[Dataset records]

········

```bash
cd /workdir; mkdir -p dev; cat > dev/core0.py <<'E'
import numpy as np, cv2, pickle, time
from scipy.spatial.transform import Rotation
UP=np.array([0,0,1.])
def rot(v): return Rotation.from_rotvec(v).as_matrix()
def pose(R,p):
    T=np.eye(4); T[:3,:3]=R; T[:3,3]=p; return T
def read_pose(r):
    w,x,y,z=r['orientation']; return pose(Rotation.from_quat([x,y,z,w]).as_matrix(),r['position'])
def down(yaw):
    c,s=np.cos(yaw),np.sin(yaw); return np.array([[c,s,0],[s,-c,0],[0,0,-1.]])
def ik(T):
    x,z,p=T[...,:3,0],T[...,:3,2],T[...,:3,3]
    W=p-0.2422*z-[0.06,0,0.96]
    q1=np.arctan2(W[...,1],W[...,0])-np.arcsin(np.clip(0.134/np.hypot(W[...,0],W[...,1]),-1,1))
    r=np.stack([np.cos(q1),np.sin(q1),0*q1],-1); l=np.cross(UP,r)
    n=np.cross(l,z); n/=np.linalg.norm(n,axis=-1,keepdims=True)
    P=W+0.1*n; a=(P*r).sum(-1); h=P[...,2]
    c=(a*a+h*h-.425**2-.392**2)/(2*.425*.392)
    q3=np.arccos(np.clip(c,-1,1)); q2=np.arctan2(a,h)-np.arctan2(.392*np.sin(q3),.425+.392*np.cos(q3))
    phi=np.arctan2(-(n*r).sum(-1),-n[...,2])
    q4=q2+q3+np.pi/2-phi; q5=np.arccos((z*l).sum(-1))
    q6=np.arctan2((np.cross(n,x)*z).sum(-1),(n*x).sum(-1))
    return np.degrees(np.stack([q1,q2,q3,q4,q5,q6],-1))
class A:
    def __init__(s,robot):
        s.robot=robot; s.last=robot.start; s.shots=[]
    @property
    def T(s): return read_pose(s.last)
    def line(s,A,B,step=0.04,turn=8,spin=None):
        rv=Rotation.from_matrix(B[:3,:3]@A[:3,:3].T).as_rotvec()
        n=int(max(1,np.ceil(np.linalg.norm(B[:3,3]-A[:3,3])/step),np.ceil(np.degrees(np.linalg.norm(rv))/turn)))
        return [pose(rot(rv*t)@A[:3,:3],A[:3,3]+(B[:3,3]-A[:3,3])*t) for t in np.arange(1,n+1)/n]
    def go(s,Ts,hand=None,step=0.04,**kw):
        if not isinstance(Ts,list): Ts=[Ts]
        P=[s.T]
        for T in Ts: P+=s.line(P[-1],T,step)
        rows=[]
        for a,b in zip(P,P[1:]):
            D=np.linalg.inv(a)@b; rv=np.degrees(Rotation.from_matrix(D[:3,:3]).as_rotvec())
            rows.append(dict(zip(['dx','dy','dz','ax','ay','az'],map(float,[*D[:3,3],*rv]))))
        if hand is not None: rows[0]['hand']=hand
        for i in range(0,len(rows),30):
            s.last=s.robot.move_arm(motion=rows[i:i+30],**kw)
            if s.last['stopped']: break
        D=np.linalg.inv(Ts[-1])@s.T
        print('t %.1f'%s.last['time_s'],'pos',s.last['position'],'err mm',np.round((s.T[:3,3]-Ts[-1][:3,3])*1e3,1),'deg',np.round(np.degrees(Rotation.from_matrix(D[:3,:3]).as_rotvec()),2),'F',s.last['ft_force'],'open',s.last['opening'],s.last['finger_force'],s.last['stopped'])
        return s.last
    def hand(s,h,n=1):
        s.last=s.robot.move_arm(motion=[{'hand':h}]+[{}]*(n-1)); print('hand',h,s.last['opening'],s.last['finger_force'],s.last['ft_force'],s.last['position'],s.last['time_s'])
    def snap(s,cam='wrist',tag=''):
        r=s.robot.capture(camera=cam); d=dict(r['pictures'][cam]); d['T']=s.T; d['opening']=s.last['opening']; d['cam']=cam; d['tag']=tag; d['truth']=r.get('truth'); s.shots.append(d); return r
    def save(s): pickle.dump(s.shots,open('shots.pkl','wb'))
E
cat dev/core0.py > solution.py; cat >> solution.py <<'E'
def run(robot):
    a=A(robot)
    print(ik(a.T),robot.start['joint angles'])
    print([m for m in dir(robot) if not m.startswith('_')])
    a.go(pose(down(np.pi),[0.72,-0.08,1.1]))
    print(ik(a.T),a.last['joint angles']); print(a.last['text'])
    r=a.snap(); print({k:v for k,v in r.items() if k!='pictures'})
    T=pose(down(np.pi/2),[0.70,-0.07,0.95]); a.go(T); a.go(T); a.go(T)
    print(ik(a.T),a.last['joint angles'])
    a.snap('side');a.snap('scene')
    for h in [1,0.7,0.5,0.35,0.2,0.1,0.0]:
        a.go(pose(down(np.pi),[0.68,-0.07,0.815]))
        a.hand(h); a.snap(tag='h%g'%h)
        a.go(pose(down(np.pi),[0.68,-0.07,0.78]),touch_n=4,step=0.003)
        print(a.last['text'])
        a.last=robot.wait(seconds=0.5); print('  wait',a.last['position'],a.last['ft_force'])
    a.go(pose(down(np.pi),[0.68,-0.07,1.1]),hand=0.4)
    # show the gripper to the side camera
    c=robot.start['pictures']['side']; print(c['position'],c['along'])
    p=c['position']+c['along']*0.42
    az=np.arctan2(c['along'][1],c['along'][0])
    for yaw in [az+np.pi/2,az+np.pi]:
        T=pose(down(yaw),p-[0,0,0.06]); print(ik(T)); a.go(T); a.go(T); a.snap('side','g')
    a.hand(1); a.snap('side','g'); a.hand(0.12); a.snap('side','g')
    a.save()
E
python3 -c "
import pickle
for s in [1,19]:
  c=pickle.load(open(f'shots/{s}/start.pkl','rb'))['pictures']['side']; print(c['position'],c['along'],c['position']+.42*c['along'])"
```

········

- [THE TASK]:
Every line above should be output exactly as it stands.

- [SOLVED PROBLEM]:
```bash
cd /workdir; mkdir -p dev; cat > dev/core0.py <<'E'
import numpy as np, cv2, pickle, time
from scipy.spatial.transform import Rotation
UP=np.array([0,0,1.])
def rot(v): return Rotation.from_rotvec(v).as_matrix()
def pose(R,p):
    T=np.eye(4); T[:3,:3]=R; T[:3,3]=p; return T
def read_pose(r):
    w,x,y,z=r['orientation']; return pose(Rotation.from_quat([x,y,z,w]).as_matrix(),r['position'])
def down(yaw):
    c,s=np.cos(yaw),np.sin(yaw); return np.array([[c,s,0],[s,-c,0],[0,0,-1.]])
def ik(T):
    x,z,p=T[...,:3,0],T[...,:3,2],T[...,:3,3]
    W=p-0.2422*z-[0.06,0,0.96]
    q1=np.arctan2(W[...,1],W[...,0])-np.arcsin(np.clip(0.134/np.hypot(W[...,0],W[...,1]),-1,1))
    r=np.stack([np.cos(q1),np.sin(q1),0*q1],-1); l=np.cross(UP,r)
    n=np.cross(l,z); n/=np.linalg.norm(n,axis=-1,keepdims=True)
    P=W+0.1*n; a=(P*r).sum(-1); h=P[...,2]
    c=(a*a+h*h-.425**2-.392**2)/(2*.425*.392)
    q3=np.arccos(np.clip(c,-1,1)); q2=np.arctan2(a,h)-np.arctan2(.392*np.sin(q3),.425+.392*np.cos(q3))
    phi=np.arctan2(-(n*r).sum(-1),-n[...,2])
    q4=q2+q3+np.pi/2-phi; q5=np.arccos((z*l).sum(-1))
    q6=np.arctan2((np.cross(n,x)*z).sum(-1),(n*x).sum(-1))
    return np.degrees(np.stack([q1,q2,q3,q4,q5,q6],-1))
class A:
    def __init__(s,robot):
        s.robot=robot; s.last=robot.start; s.shots=[]
    @property
    def T(s): return read_pose(s.last)
    def line(s,A,B,step=0.04,turn=8,spin=None):
        rv=Rotation.from_matrix(B[:3,:3]@A[:3,:3].T).as_rotvec()
        n=int(max(1,np.ceil(np.linalg.norm(B[:3,3]-A[:3,3])/step),np.ceil(np.degrees(np.linalg.norm(rv))/turn)))
        return [pose(rot(rv*t)@A[:3,:3],A[:3,3]+(B[:3,3]-A[:3,3])*t) for t in np.arange(1,n+1)/n]
    def go(s,Ts,hand=None,step=0.04,**kw):
        if not isinstance(Ts,list): Ts=[Ts]
        P=[s.T]
        for T in Ts: P+=s.line(P[-1],T,step)
        rows=[]
        for a,b in zip(P,P[1:]):
            D=np.linalg.inv(a)@b; rv=np.degrees(Rotation.from_matrix(D[:3,:3]).as_rotvec())
            rows.append(dict(zip(['dx','dy','dz','ax','ay','az'],map(float,[*D[:3,3],*rv]))))
        if hand is not None: rows[0]['hand']=hand
        for i in range(0,len(rows),30):
            s.last=s.robot.move_arm(motion=rows[i:i+30],**kw)
            if s.last['stopped']: break
        D=np.linalg.inv(Ts[-1])@s.T
        print('t %.1f'%s.last['time_s'],'pos',s.last['position'],'err mm',np.round((s.T[:3,3]-Ts[-1][:3,3])*1e3,1),'deg',np.round(np.degrees(Rotation.from_matrix(D[:3,:3]).as_rotvec()),2),'F',s.last['ft_force'],'open',s.last['opening'],s.last['finger_force'],s.last['stopped'])
        return s.last
    def hand(s,h,n=1):
        s.last=s.robot.move_arm(motion=[{'hand':h}]+[{}]*(n-1)); print('hand',h,s.last['opening'],s.last['finger_force'],s.last['ft_force'],s.last['position'],s.last['time_s'])
    def snap(s,cam='wrist',tag=''):
        r=s.robot.capture(camera=cam); d=dict(r['pictures'][cam]); d['T']=s.T; d['opening']=s.last['opening']; d['cam']=cam; d['tag']=tag; d['truth']=r.get('truth'); s.shots.append(d); return r
    def save(s): pickle.dump(s.shots,open('shots.pkl','wb'))
E
cat dev/core0.py > solution.py; cat >> solution.py <<'E'
def run(robot):
    a=A(robot)
    print(ik(a.T),robot.start['joint angles'])
    print([m for m in dir(robot) if not m.startswith('_')])
    a.go(pose(down(np.pi),[0.72,-0.08,1.1]))
    print(ik(a.T),a.last['joint angles']); print(a.last['text'])
    r=a.snap(); print({k:v for k,v in r.items() if k!='pictures'})
    T=pose(down(np.pi/2),[0.70,-0.07,0.95]); a.go(T); a.go(T); a.go(T)
    print(ik(a.T),a.last['joint angles'])
    a.snap('side');a.snap('scene')
    for h in [1,0.7,0.5,0.35,0.2,0.1,0.0]:
        a.go(pose(down(np.pi),[0.68,-0.07,0.815]))
        a.hand(h); a.snap(tag='h%g'%h)
        a.go(pose(down(np.pi),[0.68,-0.07,0.78]),touch_n=4,step=0.003)
        print(a.last['text'])
        a.last=robot.wait(seconds=0.5); print('  wait',a.last['position'],a.last['ft_force'])
    a.go(pose(down(np.pi),[0.68,-0.07,1.1]),hand=0.4)
    # show the gripper to the side camera
    c=robot.start['pictures']['side']; print(c['position'],c['along'])
    p=c['position']+c['along']*0.42
    az=np.arctan2(c['along'][1],c['along'][0])
    for yaw in [az+np.pi/2,az+np.pi]:
        T=pose(down(yaw),p-[0,0,0.06]); print(ik(T)); a.go(T); a.go(T); a.snap('side','g')
    a.hand(1); a.snap('side','g'); a.hand(0.12); a.snap('side','g')
    a.save()
E
python3 -c "
import pickle
for s in [1,19]:
  c=pickle.load(open(f'shots/{s}/start.pkl','rb'))['pictures']['side']; print(c['position'],c['along'],c['position']+.42*c['along'])"
```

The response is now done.